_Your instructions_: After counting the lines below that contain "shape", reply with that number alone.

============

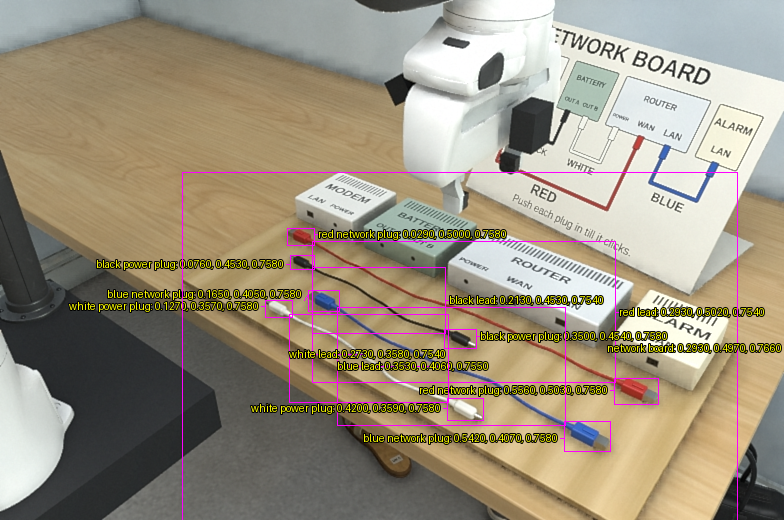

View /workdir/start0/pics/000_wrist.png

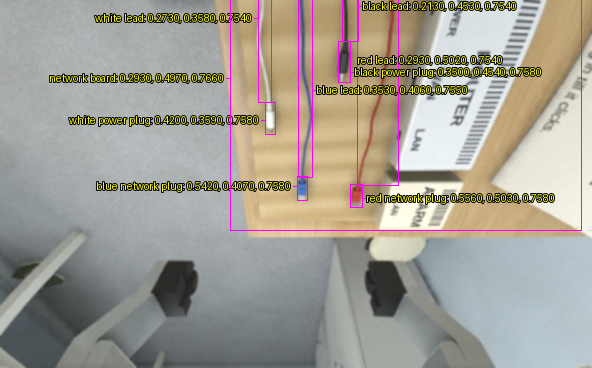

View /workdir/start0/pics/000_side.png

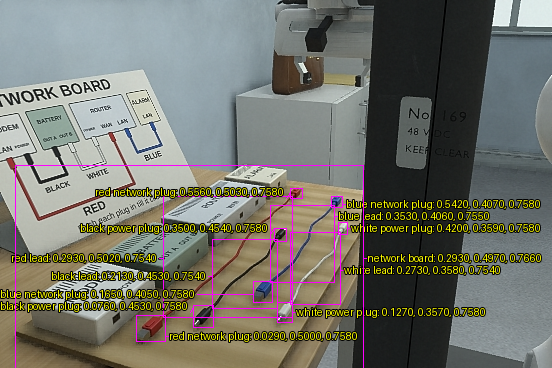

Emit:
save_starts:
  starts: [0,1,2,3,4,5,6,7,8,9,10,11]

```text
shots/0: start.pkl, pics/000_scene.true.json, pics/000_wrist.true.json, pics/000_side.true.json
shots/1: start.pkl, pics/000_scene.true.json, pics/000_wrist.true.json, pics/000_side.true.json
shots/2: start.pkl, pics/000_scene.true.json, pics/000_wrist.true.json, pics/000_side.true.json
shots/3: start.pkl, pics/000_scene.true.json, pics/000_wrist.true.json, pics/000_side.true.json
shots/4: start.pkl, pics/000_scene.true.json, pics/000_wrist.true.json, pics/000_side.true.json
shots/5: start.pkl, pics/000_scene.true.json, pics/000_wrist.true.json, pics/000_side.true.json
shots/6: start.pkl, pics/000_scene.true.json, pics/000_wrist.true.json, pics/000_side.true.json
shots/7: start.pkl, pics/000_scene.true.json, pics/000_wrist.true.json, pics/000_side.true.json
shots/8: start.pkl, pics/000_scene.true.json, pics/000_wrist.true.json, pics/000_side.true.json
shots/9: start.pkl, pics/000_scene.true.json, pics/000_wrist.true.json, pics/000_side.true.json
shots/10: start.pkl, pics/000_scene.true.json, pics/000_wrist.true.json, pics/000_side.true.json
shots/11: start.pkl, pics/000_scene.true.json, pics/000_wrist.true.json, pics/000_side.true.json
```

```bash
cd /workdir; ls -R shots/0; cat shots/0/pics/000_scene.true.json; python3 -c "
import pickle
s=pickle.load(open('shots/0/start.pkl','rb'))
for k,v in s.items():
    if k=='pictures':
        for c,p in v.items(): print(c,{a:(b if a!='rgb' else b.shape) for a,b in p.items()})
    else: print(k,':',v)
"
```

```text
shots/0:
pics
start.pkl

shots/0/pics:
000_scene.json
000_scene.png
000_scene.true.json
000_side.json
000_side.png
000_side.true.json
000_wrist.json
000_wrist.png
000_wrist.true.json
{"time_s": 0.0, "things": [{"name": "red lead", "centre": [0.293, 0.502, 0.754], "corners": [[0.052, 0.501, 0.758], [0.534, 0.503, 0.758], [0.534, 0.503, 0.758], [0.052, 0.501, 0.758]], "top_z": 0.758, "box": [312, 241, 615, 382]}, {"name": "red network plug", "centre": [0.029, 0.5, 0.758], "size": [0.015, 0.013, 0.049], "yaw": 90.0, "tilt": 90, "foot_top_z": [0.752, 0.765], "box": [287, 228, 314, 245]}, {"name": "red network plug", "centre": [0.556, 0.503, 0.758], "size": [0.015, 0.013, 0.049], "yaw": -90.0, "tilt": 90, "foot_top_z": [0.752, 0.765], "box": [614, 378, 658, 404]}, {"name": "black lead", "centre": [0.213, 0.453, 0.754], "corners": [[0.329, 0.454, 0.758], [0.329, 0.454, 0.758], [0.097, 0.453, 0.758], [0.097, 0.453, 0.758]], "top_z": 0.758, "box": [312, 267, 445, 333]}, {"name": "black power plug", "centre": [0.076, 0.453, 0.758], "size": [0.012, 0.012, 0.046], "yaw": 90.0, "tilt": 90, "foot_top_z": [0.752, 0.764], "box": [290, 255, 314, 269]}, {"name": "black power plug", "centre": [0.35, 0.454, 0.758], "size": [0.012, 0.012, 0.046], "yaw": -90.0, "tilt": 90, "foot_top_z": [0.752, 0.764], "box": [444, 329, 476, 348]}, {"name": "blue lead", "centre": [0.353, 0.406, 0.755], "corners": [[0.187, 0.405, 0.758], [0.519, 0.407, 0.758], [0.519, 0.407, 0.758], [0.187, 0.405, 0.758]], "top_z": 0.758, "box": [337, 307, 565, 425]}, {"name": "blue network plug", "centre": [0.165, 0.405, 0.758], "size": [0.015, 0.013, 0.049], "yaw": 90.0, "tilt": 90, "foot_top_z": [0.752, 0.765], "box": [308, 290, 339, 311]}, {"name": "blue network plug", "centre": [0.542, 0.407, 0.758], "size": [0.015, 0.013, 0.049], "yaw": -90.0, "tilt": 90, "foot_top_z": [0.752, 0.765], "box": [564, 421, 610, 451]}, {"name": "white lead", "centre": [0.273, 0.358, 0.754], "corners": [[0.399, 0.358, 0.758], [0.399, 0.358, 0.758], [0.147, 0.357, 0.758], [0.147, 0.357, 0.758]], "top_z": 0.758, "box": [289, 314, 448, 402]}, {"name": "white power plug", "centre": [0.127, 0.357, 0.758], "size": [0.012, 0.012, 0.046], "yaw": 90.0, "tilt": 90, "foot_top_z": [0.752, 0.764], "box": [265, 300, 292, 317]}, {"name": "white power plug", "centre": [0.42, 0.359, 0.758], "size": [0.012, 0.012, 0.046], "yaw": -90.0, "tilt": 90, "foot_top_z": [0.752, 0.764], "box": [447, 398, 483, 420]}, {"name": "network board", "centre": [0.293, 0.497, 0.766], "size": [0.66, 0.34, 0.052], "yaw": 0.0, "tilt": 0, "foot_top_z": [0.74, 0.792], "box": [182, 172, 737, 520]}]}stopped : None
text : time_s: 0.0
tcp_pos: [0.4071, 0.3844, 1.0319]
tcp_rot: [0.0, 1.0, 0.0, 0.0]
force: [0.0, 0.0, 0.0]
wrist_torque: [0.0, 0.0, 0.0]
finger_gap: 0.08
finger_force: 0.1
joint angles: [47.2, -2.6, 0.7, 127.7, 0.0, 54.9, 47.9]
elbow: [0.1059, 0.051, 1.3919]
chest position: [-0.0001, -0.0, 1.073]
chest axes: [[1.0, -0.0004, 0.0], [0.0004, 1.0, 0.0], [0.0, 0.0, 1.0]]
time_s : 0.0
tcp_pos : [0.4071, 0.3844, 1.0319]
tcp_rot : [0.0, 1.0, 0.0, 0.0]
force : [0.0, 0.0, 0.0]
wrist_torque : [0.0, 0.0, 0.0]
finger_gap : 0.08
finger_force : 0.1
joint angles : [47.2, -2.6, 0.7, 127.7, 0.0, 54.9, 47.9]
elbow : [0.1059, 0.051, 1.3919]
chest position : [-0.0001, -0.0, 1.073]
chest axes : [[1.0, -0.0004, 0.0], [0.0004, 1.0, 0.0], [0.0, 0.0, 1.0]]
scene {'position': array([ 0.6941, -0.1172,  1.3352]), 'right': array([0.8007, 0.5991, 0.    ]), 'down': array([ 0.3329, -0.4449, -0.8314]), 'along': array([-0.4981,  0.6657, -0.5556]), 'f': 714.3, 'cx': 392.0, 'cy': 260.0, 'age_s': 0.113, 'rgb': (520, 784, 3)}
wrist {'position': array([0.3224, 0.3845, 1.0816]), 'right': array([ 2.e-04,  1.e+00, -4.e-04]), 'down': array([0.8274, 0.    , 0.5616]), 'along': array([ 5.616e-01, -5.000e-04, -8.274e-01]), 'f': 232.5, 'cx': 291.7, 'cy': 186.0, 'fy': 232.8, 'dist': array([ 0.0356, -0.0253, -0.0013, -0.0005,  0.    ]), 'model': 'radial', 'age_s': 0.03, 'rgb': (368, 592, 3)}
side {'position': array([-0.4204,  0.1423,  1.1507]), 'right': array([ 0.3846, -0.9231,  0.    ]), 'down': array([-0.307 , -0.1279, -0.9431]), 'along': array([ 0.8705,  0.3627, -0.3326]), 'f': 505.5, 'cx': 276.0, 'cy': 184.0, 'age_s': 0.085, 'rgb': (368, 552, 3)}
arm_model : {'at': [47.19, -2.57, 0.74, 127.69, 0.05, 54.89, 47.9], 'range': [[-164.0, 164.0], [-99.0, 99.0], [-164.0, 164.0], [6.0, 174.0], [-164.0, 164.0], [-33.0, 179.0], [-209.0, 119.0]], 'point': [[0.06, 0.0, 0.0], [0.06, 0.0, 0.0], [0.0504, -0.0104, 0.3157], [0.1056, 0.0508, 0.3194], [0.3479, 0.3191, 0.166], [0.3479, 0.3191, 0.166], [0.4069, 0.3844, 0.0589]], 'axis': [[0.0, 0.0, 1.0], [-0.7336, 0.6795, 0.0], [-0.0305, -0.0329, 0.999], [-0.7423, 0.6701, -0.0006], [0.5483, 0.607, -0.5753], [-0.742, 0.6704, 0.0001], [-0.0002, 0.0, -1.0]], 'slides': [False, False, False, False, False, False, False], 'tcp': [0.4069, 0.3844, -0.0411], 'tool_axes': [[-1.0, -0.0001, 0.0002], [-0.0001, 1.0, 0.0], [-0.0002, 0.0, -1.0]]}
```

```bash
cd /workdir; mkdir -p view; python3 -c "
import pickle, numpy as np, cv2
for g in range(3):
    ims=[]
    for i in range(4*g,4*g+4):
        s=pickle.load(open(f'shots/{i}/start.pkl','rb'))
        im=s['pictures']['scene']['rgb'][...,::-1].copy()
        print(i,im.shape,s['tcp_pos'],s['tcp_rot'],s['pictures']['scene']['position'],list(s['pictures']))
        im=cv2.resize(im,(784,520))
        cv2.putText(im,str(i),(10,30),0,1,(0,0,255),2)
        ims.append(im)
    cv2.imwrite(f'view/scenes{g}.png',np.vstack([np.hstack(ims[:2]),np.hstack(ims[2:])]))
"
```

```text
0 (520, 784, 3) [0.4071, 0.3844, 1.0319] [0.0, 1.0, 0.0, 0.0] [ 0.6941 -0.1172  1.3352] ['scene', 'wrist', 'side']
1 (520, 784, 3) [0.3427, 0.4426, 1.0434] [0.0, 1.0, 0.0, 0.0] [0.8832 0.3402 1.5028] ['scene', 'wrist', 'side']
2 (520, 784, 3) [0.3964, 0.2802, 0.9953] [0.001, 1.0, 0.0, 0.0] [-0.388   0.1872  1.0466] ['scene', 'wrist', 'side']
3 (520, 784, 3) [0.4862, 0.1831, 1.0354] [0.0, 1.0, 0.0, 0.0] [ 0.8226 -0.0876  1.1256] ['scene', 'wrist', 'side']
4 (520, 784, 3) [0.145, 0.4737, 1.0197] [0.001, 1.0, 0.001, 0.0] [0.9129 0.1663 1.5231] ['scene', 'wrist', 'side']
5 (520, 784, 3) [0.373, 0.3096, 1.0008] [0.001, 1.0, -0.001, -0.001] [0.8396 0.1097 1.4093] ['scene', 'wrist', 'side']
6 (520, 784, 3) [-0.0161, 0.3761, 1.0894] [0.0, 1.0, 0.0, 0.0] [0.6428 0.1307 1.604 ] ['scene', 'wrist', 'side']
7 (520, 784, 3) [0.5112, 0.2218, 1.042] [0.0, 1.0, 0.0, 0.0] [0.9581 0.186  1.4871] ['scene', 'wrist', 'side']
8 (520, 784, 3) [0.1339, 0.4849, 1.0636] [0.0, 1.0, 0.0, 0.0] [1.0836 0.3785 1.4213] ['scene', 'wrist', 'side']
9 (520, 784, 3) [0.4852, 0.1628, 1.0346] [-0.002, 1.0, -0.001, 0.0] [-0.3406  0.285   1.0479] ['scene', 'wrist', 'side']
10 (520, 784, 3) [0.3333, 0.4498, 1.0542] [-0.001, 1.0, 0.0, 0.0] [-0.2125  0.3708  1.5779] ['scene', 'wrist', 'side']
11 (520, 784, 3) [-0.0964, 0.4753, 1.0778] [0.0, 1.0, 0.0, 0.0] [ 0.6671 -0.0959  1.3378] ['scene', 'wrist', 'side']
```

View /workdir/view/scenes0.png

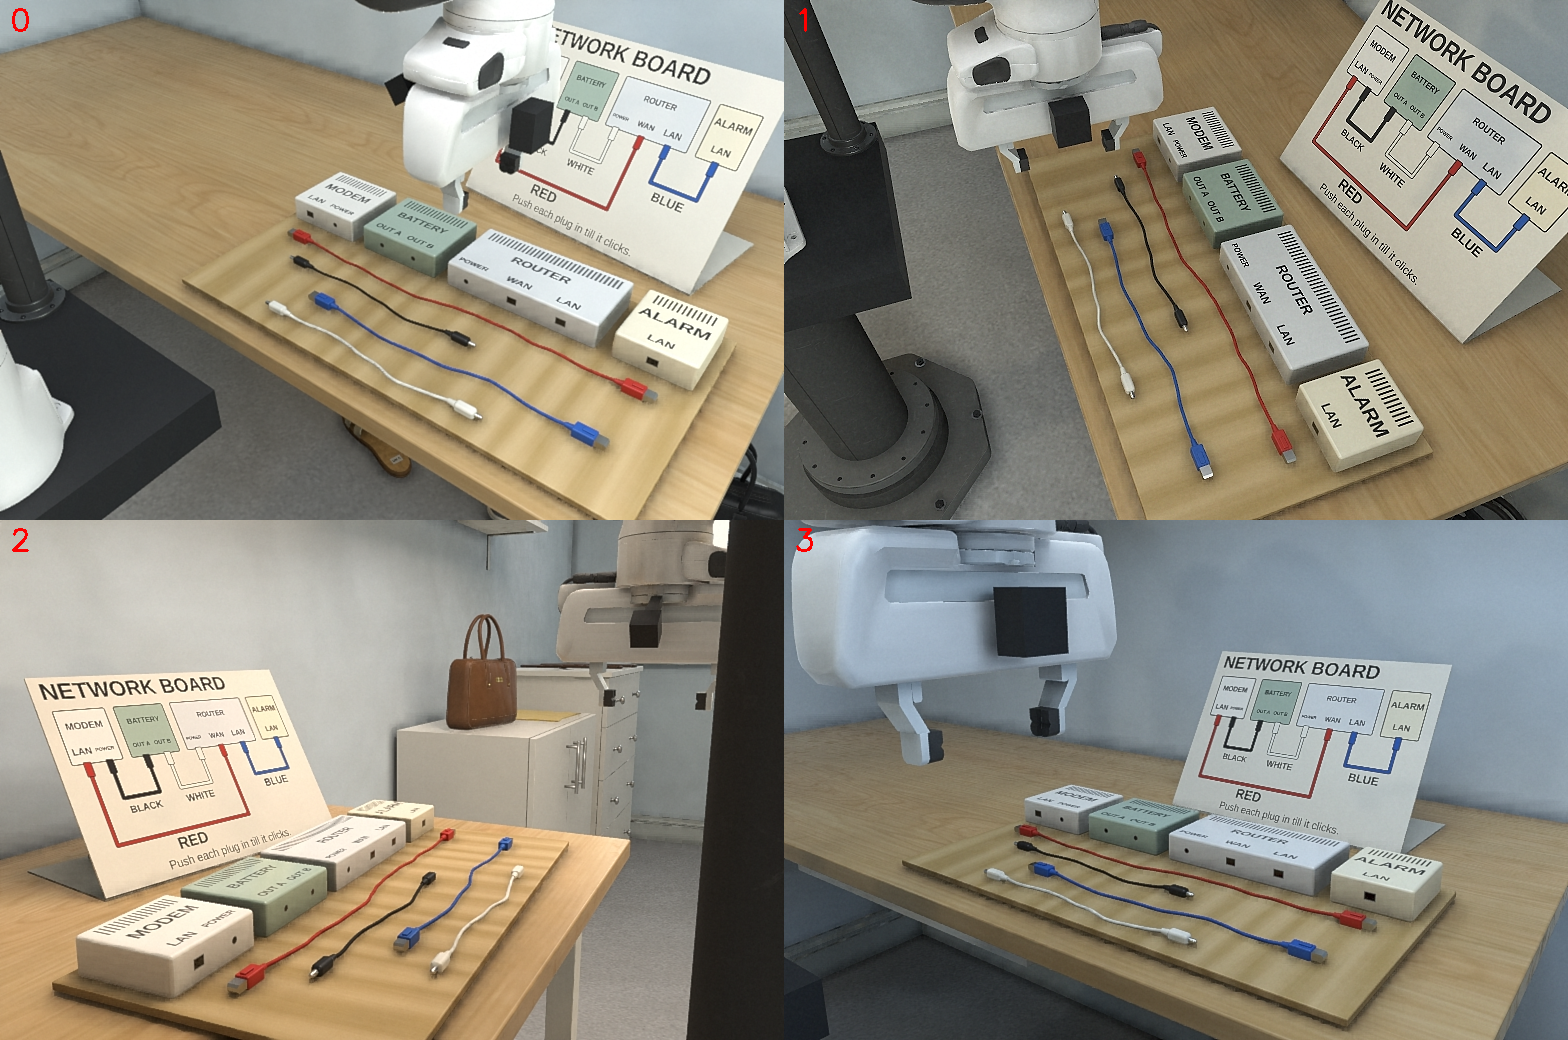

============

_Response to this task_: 2